外国語も母国語のようにすらすらとに話す様子は『立て板に水』と表現できます。
3:アイドル好きの友人にコンサートの楽しみ方を聞くと、立て板に水のように解説をしてくれた。
普段は無口な人でも、好きなものや詳しいことについてはまさに『立て板に水』のようにすらすらと話してしまえるものです。
類語や言い換え表現は?
では、『立て板に水』を別の言葉で言い換えたい場合、どのような表現を使うことができるのでしょう。『立て板に水』に似た表現を探してみました。
1:流暢に(りゅうちょうに)
話す様子が滑らかであり、言いよどんだりしないさまを意味する「流暢に」。『立て板に水』に似た表現です。
2:弁が立つ(べんがたつ)
話し方が巧みであること、自己主張がはっきりしていることなどを意味する「弁が立つ」。『立て板に水』と同じくすらすらと話す様子を表す言葉です。
3:口達者(くちだっしゃ)
物言いが巧みで、よくしゃべることや、また、そういう人を表す「口達者」。こちらも『立て板に水』に似た言葉です。
4.蘇張の弁(そちょうのべん)
中国、戦国時代のすぐれた遊説家である蘇秦(そしん)と張儀(ちょうぎ)。その2人のような弁舌のすぐれた人を指す「蘇張の弁」も『立て板に水』と似た表現と言えそうです。
対義語は?
『立て板に水』の反対の意味を表す言葉にはどんなものがあるのか考えてみました。
1:横板に雨垂れ(よこいたにあまだれ)
「横板」とは木目を横にした板のこと。「立て板」とは逆に、雨垂れがかかると木目に引っかかってスムーズに流れないことから、詰まりながら話す例えとして使われます。『立て板に水』の対義語として使われている言葉です。
2:たどたどしい
未熟であったり機能が十分でなかったりするため、危なっかしくおぼつかない様子の「たどたどしい」。すらすら進む『立て板に水』とは反対の意味と言えそうです。
3:ぎこちない
動作や話し方などが滑らかでない様子を表す「ぎこちない」。こちらもスムーズな『立て板に水』とは反対の状態を表す言葉です。
英語表現は?
では、『立て板に水』は英語ではどのように言い表すことができるのでしょうか。最後に『立て板に水』の英語表現をご紹介します。
1:Flowing eloquence
「流れるような弁舌」という意味の言葉で、まさに『立て板に水』の英語表現と言えそうです。
2:Speak glibly
”glibly”は口の達者な状態、ペラペラという意味の単語。”Speak”と一緒に使うと、『立て板に水』という意味になります。
3:Talk with ease and flow
ease は「容易さ、気楽さ」、flow は「流れ」という単語です。合わせると「楽で流れるように」という意味になり、”talk with ease and flow”で『立て板に水』に近い表現になります。
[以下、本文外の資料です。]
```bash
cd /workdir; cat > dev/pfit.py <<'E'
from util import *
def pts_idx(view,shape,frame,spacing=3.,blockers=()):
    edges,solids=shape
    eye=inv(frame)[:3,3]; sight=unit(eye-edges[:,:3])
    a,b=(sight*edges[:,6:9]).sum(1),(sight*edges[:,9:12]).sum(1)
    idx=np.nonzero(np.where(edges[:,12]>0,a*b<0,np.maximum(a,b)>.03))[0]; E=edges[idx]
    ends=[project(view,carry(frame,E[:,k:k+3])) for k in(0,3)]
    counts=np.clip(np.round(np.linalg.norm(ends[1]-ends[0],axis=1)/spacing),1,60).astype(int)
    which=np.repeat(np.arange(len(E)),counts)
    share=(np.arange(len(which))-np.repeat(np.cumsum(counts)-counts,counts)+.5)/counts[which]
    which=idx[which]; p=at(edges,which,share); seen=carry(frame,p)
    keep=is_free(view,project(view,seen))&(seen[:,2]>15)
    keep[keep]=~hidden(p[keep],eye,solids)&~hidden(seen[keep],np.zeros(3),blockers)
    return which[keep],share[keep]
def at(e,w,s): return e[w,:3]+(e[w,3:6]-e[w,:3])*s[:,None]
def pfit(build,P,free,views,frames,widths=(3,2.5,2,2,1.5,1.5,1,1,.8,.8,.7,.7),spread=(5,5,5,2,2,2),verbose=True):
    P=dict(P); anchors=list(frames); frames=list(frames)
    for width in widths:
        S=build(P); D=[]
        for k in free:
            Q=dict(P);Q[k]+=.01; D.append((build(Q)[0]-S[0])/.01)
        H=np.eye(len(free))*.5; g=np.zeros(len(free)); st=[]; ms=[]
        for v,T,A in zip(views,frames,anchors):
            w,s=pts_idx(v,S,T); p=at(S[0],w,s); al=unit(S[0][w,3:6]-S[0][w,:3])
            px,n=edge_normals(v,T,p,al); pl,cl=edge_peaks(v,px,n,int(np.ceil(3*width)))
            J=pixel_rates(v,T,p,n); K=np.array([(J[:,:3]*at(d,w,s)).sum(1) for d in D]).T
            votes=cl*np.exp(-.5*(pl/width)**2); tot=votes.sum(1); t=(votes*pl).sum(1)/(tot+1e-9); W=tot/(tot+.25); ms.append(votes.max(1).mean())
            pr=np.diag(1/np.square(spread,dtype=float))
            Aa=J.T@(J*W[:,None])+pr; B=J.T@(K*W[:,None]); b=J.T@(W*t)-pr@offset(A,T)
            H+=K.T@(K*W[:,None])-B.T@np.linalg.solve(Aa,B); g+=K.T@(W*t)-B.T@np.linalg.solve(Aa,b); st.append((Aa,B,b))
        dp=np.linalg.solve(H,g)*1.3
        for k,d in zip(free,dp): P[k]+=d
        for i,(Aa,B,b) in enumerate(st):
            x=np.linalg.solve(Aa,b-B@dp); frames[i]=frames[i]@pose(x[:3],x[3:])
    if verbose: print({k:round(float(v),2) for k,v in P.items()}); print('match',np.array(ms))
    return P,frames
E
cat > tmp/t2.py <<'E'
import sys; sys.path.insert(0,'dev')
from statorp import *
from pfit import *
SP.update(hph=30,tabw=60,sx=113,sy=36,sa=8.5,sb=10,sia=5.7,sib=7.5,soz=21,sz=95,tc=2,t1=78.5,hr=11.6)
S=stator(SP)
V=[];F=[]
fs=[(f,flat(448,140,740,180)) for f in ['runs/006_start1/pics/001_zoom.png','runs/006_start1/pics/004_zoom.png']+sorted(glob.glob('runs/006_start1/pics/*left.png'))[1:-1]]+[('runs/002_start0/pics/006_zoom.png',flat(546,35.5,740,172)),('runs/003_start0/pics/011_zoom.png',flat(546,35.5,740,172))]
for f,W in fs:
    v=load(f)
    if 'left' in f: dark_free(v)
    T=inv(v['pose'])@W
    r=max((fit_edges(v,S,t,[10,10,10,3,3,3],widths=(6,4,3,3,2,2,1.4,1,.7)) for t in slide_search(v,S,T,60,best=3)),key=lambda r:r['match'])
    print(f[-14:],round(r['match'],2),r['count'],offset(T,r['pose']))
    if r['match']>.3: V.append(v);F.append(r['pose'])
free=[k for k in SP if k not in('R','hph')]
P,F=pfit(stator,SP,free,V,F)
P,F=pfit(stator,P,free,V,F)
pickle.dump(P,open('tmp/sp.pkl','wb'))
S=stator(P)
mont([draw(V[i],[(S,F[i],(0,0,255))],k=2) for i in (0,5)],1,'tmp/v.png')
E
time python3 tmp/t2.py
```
4:Speak fluently like a flowing river.
直訳すると「川の流れのように流ちょうに話す」となります。『立て板に水』と同じく、スムーズに話す様子を水の流れに例えた表現です。
「立て板に水」の意味と由来を知って、正しく使ってみましょう。
水を使って流ちょうな様子を表す、『立て板に水』。スピーチを聞く時などに思い出してみてください。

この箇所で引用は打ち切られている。